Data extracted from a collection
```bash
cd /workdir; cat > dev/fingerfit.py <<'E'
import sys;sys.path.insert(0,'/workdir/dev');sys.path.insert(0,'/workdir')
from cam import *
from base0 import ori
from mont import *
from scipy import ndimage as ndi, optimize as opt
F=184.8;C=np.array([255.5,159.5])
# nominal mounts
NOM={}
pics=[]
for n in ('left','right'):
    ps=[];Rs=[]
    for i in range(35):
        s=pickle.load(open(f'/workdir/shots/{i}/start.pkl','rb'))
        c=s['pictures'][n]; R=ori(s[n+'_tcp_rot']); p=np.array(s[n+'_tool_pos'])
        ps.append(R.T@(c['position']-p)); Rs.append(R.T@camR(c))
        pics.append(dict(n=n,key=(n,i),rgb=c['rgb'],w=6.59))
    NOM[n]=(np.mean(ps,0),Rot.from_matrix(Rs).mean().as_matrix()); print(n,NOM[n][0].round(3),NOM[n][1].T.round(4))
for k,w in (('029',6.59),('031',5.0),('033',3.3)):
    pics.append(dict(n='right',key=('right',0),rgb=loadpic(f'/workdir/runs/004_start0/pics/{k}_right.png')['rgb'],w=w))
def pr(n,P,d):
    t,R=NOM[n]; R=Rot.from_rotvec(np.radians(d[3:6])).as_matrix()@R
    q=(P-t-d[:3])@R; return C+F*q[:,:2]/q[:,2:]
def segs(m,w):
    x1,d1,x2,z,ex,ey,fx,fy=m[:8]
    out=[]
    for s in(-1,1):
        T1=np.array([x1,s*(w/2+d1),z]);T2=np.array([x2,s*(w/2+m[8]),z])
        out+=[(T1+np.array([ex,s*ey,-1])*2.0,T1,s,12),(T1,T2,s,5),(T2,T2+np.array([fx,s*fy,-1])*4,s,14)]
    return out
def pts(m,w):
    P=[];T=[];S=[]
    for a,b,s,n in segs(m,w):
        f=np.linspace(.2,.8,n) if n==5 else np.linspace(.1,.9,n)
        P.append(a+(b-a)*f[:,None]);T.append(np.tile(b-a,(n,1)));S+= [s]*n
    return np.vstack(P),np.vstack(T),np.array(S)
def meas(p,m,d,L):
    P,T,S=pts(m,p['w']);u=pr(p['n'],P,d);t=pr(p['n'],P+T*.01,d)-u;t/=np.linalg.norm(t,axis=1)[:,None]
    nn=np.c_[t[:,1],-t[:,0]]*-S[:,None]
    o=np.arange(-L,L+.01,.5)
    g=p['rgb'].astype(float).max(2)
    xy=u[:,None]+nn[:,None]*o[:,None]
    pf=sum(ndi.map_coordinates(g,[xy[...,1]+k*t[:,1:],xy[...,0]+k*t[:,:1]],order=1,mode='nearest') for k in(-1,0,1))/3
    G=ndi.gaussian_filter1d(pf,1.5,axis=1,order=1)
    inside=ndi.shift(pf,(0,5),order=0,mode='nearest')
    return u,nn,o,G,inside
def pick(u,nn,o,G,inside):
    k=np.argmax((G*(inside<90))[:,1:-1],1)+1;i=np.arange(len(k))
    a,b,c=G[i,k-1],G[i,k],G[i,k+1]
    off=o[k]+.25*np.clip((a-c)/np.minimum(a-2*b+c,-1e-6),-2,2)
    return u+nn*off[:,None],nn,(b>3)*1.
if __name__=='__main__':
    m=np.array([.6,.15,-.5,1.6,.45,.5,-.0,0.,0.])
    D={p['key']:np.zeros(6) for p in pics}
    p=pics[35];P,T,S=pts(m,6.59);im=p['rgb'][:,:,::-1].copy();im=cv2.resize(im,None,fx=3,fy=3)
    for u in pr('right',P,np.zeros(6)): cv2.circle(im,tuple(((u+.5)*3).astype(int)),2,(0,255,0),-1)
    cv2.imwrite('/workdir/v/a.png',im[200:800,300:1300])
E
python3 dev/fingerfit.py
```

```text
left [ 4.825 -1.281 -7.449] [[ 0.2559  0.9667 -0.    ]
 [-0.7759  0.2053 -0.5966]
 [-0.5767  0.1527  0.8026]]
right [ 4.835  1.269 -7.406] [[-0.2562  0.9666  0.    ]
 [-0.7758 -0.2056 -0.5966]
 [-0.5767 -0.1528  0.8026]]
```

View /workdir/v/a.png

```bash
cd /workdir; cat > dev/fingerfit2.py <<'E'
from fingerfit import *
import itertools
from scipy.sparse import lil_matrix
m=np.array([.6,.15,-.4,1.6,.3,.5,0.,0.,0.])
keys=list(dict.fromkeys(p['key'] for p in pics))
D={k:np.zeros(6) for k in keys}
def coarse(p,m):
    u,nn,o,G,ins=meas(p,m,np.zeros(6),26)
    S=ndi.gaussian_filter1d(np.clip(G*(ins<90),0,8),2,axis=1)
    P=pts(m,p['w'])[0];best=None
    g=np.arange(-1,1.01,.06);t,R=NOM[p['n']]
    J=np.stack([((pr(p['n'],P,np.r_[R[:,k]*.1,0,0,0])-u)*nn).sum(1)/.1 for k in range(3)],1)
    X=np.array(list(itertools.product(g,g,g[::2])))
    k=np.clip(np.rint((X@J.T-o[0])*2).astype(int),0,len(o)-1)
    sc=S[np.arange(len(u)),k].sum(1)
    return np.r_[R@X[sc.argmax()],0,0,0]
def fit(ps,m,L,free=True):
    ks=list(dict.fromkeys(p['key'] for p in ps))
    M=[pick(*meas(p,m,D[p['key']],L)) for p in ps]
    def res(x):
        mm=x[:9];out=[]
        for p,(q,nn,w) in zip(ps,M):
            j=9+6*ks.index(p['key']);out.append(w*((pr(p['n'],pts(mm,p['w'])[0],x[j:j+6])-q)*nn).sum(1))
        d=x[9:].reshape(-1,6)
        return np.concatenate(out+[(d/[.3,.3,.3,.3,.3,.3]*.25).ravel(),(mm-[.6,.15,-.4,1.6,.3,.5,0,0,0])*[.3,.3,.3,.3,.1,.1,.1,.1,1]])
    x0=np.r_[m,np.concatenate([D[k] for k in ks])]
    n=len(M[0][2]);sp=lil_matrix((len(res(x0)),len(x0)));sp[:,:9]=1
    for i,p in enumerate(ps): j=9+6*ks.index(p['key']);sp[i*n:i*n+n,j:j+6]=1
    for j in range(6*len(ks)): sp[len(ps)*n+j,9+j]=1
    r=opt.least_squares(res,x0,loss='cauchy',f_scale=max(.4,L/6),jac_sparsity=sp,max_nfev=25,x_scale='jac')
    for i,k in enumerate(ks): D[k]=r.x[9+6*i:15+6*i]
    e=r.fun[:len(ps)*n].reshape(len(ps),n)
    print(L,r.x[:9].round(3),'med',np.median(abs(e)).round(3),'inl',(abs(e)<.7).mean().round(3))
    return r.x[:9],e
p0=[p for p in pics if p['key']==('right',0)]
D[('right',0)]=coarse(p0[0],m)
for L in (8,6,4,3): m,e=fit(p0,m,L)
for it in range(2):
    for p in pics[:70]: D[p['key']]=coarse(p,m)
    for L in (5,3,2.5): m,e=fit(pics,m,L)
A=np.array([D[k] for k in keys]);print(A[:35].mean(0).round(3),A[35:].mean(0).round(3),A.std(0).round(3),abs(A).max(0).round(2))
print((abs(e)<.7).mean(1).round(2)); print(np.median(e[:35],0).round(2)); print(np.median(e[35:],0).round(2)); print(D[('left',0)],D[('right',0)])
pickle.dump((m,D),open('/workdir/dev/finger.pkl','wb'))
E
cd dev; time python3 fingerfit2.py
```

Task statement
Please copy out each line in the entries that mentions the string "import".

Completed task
import sys;sys.path.insert(0,'/workdir/dev');sys.path.insert(0,'/workdir')
from cam import *
from base0 import ori
from mont import *
from scipy import ndimage as ndi, optimize as opt
from fingerfit import *
import itertools
from scipy.sparse import lil_matrix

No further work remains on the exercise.